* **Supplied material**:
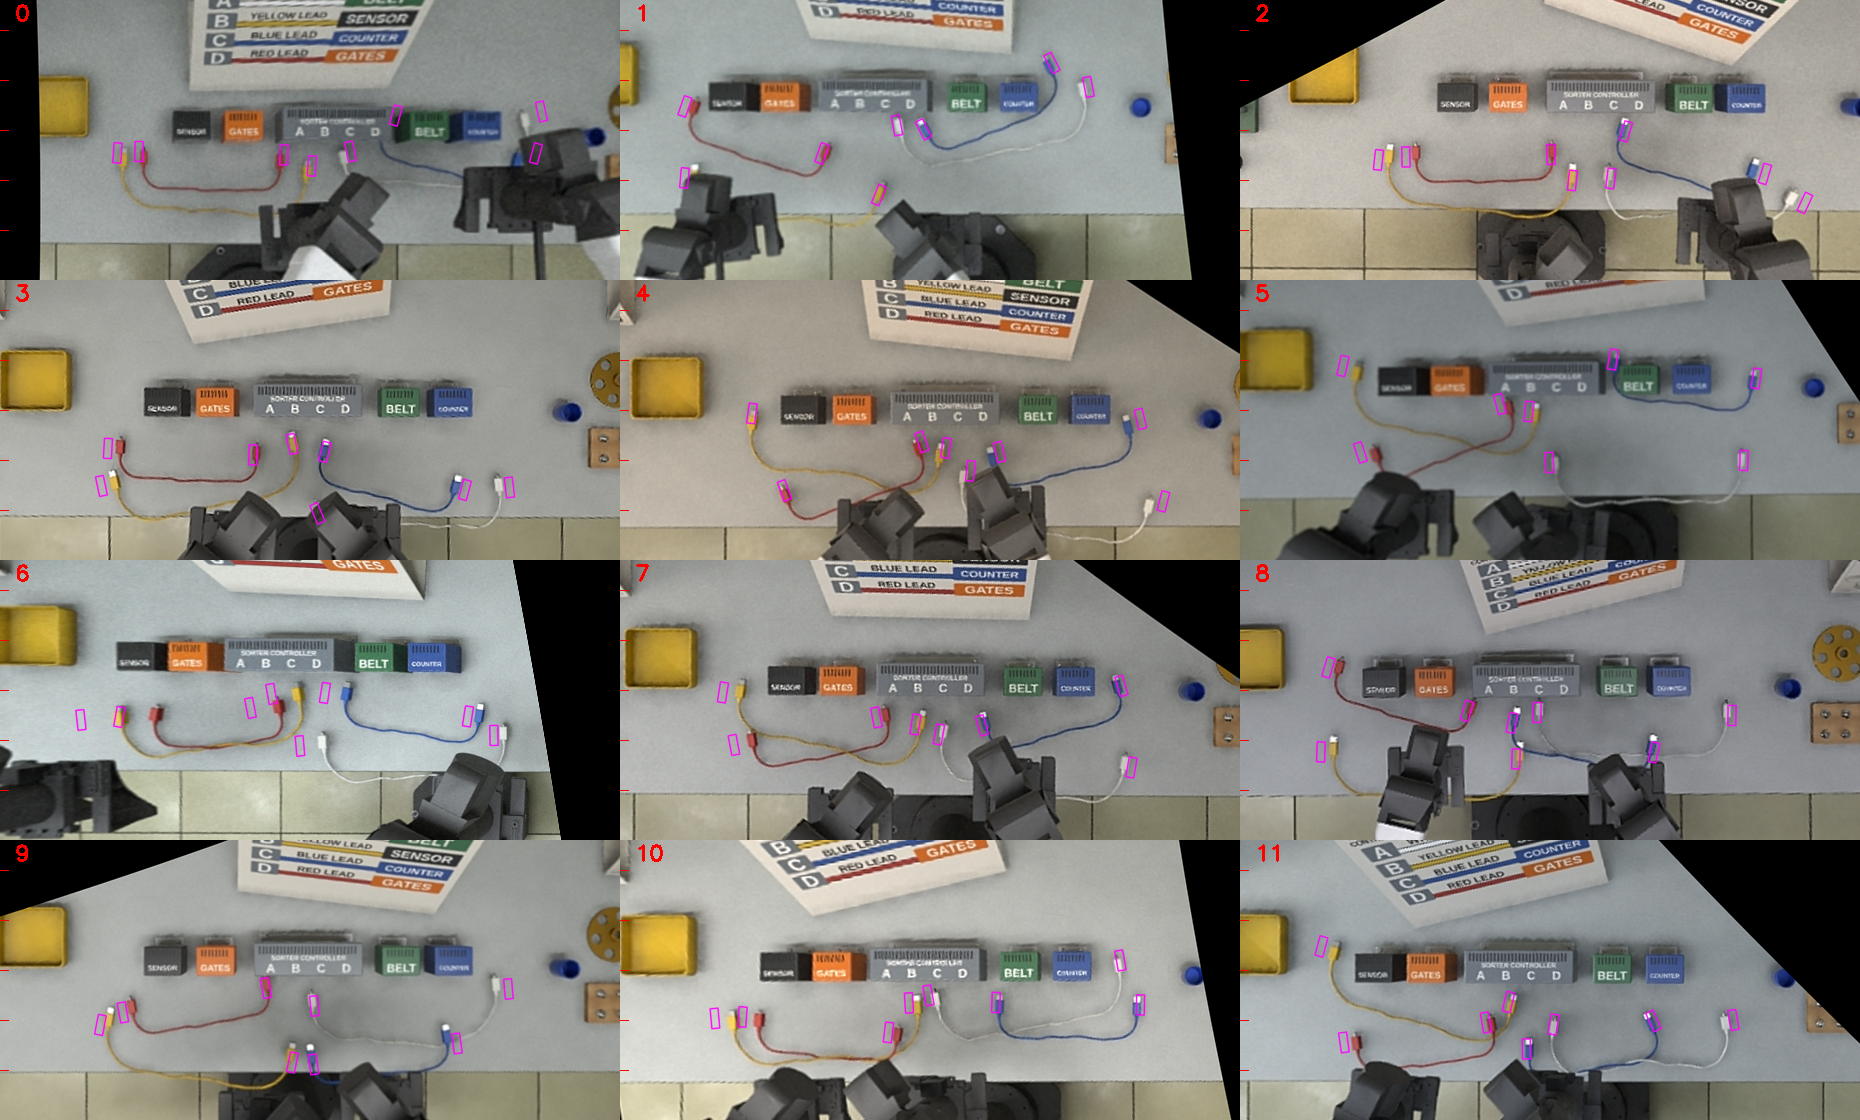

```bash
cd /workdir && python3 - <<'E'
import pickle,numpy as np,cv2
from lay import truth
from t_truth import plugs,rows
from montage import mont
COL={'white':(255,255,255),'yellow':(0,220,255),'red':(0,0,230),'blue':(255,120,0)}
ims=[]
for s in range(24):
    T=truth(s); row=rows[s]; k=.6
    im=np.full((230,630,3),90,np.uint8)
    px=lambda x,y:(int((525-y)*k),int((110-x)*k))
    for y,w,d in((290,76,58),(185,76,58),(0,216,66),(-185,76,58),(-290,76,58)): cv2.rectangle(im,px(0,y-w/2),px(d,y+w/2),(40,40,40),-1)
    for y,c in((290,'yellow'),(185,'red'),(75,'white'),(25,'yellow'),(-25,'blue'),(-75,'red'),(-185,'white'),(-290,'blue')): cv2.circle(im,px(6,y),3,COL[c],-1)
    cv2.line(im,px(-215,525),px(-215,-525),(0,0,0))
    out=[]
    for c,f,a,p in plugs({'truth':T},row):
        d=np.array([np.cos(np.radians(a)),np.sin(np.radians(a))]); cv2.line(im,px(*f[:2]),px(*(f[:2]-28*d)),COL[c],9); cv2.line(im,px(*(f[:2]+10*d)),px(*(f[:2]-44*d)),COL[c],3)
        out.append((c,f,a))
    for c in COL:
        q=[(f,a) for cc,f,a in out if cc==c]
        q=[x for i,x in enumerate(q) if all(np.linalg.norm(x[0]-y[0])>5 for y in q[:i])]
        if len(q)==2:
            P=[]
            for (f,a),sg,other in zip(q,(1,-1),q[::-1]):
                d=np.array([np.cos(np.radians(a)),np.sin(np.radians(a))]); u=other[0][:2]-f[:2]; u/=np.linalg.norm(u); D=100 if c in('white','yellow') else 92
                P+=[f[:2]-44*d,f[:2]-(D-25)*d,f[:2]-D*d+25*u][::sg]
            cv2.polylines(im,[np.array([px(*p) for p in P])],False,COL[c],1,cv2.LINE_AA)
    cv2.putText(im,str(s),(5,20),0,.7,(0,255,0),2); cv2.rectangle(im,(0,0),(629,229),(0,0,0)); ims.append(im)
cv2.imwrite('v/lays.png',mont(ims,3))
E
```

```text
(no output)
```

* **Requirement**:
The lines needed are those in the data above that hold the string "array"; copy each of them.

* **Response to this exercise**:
        d=np.array([np.cos(np.radians(a)),np.sin(np.radians(a))]); cv2.line(im,px(*f[:2]),px(*(f[:2]-28*d)),COL[c],9); cv2.line(im,px(*(f[:2]+10*d)),px(*(f[:2]-44*d)),COL[c],3)
                d=np.array([np.cos(np.radians(a)),np.sin(np.radians(a))]); u=other[0][:2]-f[:2]; u/=np.linalg.norm(u); D=100 if c in('white','yellow') else 92
            cv2.polylines(im,[np.array([px(*p) for p in P])],False,COL[c],1,cv2.LINE_AA)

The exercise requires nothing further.